ゲームの世界に転生したという事だけど、俺だけが特別転生した訳ではないと思っている。

サミュエルのあの無慈悲な感じはきっと俺と同じ様に転生したんだろう。
あの人を人として見ていない感じがして、俺はできる限りサミュエルとは関わりたく無い。
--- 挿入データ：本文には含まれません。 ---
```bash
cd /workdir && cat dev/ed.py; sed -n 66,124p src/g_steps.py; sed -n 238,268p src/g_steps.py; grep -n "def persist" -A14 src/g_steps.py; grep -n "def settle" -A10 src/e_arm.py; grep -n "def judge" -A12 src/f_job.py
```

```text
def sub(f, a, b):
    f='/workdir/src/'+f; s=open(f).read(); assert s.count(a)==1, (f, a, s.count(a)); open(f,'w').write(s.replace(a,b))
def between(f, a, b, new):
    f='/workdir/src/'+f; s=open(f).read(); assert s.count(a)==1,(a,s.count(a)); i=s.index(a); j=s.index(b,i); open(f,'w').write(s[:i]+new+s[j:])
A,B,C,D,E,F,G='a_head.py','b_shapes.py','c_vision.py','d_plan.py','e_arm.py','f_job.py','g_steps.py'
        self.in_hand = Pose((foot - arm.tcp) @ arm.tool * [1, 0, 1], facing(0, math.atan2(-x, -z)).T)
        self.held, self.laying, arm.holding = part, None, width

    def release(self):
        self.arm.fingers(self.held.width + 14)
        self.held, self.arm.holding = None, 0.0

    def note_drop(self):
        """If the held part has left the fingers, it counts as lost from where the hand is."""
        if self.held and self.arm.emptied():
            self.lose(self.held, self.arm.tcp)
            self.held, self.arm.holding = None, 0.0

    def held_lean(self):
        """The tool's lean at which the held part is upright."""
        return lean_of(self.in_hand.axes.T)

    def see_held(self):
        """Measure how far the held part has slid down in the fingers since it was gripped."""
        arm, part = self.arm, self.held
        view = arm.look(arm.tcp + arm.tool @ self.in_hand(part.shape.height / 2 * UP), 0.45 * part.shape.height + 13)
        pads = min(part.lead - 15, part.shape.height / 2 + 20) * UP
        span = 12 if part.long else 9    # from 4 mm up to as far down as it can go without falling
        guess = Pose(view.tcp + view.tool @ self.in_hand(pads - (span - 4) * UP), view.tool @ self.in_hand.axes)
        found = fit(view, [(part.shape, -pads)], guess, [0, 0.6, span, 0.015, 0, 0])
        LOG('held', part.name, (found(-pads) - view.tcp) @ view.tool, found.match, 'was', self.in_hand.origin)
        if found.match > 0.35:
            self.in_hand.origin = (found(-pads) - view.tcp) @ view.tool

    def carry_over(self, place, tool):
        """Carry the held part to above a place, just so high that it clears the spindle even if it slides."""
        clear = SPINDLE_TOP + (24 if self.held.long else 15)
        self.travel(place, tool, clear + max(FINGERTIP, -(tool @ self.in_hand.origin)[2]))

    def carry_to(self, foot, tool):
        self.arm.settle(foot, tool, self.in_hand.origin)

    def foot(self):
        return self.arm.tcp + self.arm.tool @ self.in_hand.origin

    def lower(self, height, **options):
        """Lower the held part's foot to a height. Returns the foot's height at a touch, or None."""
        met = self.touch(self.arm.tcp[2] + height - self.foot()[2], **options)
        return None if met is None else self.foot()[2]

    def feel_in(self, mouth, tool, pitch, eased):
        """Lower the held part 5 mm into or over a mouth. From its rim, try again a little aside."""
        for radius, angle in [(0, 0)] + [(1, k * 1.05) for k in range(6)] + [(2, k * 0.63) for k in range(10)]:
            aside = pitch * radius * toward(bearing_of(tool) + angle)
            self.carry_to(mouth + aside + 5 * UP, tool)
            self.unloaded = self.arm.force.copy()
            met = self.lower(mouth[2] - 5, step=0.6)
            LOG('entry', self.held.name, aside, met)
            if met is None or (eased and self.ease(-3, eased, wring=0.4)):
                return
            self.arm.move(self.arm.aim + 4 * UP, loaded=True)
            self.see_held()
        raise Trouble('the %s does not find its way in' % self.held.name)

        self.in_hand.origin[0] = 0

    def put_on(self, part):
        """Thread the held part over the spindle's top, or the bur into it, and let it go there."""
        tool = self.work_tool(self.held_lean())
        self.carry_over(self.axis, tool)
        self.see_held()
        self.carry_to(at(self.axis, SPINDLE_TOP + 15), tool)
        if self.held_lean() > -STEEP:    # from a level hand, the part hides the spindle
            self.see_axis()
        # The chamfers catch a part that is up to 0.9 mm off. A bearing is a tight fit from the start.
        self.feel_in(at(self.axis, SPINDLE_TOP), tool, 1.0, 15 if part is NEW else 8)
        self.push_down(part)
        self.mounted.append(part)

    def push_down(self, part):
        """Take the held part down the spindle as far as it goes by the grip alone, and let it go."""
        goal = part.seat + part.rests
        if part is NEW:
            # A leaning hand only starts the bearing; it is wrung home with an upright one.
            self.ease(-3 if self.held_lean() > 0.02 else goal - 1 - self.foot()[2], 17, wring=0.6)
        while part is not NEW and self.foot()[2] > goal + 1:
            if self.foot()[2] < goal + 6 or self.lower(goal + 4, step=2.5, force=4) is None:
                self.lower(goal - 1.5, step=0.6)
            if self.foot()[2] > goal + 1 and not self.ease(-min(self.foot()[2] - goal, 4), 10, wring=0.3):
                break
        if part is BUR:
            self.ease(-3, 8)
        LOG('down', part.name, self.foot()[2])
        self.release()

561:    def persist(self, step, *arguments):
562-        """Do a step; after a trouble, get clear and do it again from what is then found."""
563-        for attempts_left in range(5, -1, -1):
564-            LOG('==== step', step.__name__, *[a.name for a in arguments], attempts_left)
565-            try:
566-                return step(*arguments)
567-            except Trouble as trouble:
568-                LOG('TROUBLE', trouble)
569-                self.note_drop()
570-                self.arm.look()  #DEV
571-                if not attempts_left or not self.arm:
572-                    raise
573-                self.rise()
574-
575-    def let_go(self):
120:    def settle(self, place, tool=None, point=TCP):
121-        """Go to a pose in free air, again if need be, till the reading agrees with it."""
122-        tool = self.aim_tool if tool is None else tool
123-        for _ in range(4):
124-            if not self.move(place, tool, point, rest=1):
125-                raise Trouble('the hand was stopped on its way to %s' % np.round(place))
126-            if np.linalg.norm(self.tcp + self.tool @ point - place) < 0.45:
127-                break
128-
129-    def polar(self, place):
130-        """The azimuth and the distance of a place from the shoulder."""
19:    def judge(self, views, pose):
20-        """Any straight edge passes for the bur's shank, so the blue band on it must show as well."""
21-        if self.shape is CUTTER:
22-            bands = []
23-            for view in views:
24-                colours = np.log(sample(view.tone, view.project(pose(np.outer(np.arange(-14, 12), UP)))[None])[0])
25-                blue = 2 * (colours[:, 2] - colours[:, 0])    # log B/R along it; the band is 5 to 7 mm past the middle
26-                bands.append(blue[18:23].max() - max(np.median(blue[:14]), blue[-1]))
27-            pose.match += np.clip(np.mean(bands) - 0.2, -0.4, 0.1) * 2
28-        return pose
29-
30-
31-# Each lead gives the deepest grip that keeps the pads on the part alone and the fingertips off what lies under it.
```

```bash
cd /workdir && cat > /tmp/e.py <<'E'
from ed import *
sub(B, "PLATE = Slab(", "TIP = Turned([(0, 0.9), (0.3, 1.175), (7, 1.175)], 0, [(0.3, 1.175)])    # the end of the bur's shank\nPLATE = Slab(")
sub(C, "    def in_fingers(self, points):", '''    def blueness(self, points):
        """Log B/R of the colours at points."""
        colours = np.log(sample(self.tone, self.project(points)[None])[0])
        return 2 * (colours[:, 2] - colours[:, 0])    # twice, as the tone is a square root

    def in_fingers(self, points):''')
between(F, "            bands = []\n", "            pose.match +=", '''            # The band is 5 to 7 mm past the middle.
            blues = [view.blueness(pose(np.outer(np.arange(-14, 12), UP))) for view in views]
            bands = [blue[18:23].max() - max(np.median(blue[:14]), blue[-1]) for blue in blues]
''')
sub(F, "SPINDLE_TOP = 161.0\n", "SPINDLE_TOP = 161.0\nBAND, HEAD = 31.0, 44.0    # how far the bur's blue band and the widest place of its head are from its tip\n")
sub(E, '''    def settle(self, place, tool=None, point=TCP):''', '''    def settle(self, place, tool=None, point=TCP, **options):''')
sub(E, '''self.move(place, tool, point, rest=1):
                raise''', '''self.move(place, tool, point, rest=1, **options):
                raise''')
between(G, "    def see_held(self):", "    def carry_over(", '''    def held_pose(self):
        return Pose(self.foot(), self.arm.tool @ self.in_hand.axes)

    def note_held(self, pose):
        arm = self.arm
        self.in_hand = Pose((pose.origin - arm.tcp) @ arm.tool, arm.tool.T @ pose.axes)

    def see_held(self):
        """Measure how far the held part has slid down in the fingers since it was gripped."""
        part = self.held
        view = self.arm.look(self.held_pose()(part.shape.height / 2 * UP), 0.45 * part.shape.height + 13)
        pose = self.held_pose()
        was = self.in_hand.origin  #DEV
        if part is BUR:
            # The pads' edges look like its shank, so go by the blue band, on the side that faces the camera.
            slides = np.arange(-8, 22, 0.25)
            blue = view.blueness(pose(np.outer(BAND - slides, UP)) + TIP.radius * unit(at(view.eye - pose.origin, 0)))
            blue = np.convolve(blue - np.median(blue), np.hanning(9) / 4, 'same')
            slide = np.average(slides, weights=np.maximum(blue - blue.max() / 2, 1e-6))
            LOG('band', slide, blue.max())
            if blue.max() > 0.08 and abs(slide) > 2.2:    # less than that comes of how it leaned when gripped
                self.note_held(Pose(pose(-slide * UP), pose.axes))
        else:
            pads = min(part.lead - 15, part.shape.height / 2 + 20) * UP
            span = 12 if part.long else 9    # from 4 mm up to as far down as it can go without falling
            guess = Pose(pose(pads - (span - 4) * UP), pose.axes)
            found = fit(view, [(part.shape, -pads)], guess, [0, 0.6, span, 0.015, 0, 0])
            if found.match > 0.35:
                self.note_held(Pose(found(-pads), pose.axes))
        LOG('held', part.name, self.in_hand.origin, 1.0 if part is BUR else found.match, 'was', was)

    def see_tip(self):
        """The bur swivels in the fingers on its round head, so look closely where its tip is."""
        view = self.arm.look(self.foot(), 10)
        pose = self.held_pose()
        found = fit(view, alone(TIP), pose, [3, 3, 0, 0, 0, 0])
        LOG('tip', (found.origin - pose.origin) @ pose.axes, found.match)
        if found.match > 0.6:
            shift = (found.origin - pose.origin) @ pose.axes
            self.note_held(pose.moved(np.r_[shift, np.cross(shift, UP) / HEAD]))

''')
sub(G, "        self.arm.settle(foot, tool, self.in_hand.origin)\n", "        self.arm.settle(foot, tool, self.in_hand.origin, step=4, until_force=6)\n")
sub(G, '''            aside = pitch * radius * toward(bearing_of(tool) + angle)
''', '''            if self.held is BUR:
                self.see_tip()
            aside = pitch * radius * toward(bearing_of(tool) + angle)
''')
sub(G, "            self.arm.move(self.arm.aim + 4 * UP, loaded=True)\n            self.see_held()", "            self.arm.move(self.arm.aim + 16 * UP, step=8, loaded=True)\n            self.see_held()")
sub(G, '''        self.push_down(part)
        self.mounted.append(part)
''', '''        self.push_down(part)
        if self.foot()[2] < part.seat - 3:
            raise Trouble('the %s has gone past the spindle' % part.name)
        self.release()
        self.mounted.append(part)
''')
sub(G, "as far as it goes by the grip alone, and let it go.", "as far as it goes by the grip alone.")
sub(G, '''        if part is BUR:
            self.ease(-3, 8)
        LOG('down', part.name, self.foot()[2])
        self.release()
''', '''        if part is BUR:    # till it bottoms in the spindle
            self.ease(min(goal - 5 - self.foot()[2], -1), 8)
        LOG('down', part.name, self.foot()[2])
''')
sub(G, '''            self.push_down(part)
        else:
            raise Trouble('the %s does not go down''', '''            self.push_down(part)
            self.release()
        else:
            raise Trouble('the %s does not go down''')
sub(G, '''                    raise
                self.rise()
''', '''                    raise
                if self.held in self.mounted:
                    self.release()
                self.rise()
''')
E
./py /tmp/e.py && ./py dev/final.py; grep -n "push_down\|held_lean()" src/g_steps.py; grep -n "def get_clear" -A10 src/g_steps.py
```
楽しい読書タイムだったのに、嫌な考えだけがずっと頭の中を占めている。
ぎゅっと本を抱きしめてちょっと硬いベッドに寝転がった。

我が家は他のお家と違ってお金は持っているけど、贅沢はせず商会にお金を掛ける様にしているからベッドは一般的な硬いベッドを使ってる。
ちょっと硬いけど寝心地は悪くないから愛用してる。

「今後どうしたらいいんだろう…」

今後の不安が勝ってかなりソワソワしてしまった。
早く夕食の時間にならないかな。


ーーーーーーーーーーーーーーーーーーーーー

「それでご用件とはどのような御用でしょうか?」

子爵はカップをソーサーに誤って音を立てて置いてしまった。
礼儀作法から逸れてしまった行動に子爵は酷く汗をかいた。

「息子が大変ご迷惑をお掛け致しました!」

子爵がルドの父親であるギレスタに勢い良く頭を下げた。

「子爵が良い方なのは重々承知しておりましたが、ご子息の教育はどうやら失敗したようですね」

ギレスタは優雅に紅茶を飲み子爵に鋭い視線を向けた。

「アレはどう教育しても言う事を聞かないのです」

子爵はカタカタと震えながら、カップを取りぐいっと紅茶を飲み干した。
礼儀なども気にしていない様にカップを勢いよく音を立てて置いた。

「どれだけ教育を行なっても改心する所か、段々と悪どくなっていき私の手に負えなくなってしまったのです」

子爵はかなり困っている様で両手で頭を抱え込んでいる。
その姿を見てギレスタは子爵が言っている事が真実であると理解した。

「ご苦労なされていらっしゃるのですね。ですが、今回息子は心にかなりの傷を負いました。大変申し訳ございませんがご子息が商会に入ることを禁じさせて頂きます」

「そうして下さると有難いです」

「子爵とはこれからも良い取引相手でありたいですから。子息へご忠告お願い致します」

「かしこまりました」

ギレスタは残った紅茶を飲みきり、立ち上がってから子爵が帰る為の準備を始めた。
子爵も慌てて身の回りの準備を行い、帰る為の準備を行った。

「帰りの準備が整いました。どうぞ気をつけてお帰りください」

「ありがとうございます。それでは息子に伝えておきます」

「よろしくお願い致します」

ギレスタは頭を下げ子爵の帰りを見送った。